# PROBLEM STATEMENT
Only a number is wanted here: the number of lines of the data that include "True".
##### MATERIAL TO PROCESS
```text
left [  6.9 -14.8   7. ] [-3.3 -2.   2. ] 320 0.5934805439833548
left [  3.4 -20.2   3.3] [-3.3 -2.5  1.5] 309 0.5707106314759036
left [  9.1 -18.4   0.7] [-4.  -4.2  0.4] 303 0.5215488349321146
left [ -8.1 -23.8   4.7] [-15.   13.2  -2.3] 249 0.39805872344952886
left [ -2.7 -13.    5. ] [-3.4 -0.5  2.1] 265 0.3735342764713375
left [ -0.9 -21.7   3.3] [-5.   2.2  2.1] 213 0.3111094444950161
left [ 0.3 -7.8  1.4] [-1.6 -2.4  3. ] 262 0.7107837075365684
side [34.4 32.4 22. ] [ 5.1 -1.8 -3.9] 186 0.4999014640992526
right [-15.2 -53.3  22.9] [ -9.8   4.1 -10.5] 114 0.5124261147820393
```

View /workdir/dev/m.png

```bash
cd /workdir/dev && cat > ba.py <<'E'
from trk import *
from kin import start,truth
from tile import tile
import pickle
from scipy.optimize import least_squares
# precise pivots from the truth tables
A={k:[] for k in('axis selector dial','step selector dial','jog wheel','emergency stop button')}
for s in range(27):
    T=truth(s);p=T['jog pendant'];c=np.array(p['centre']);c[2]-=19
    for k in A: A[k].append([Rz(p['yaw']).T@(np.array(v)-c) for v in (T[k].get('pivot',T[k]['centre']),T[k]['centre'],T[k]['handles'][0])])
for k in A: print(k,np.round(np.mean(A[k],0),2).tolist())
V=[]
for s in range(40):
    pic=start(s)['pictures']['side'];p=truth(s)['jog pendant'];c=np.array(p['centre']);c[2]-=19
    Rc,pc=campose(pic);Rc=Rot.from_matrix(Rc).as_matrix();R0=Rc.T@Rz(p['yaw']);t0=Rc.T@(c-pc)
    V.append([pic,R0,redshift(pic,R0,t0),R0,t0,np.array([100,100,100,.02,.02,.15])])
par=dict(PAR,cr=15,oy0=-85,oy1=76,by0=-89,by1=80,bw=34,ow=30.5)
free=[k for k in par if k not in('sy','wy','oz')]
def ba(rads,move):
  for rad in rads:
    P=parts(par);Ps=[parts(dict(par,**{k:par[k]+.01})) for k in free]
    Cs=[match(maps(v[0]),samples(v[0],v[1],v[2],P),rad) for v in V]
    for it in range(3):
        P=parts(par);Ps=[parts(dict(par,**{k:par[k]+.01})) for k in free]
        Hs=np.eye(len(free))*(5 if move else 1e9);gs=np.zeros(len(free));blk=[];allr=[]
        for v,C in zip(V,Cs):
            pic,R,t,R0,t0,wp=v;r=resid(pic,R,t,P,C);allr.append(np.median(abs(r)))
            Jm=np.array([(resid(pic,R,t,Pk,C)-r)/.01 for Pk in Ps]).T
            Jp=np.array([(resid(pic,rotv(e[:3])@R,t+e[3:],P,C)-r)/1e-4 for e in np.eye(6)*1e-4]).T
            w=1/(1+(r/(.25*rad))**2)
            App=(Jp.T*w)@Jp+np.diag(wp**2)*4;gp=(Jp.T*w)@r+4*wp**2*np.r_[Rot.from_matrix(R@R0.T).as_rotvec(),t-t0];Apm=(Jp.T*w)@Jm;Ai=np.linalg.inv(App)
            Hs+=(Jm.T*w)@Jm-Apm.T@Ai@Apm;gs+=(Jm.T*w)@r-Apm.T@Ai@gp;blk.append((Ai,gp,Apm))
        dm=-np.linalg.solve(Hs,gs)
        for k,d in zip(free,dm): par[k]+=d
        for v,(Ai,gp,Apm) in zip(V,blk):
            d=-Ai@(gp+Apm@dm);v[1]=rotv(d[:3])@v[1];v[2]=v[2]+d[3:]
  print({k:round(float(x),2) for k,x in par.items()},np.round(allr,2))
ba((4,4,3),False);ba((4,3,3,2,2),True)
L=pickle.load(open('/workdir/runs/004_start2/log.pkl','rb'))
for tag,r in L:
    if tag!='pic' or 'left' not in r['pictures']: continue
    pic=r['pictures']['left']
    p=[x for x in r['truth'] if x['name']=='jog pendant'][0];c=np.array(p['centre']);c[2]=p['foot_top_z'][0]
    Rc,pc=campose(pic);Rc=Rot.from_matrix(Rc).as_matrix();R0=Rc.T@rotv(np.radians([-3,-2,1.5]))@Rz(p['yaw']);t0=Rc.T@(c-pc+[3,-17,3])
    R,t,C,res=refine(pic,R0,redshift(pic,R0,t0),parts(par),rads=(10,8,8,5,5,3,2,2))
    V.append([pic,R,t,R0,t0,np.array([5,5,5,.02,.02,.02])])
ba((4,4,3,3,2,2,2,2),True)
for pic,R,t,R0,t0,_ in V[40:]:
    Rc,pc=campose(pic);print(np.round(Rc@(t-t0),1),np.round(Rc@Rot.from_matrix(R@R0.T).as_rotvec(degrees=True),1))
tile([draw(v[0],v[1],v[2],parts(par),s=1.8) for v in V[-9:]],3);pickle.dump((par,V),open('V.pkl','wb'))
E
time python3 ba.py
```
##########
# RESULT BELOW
3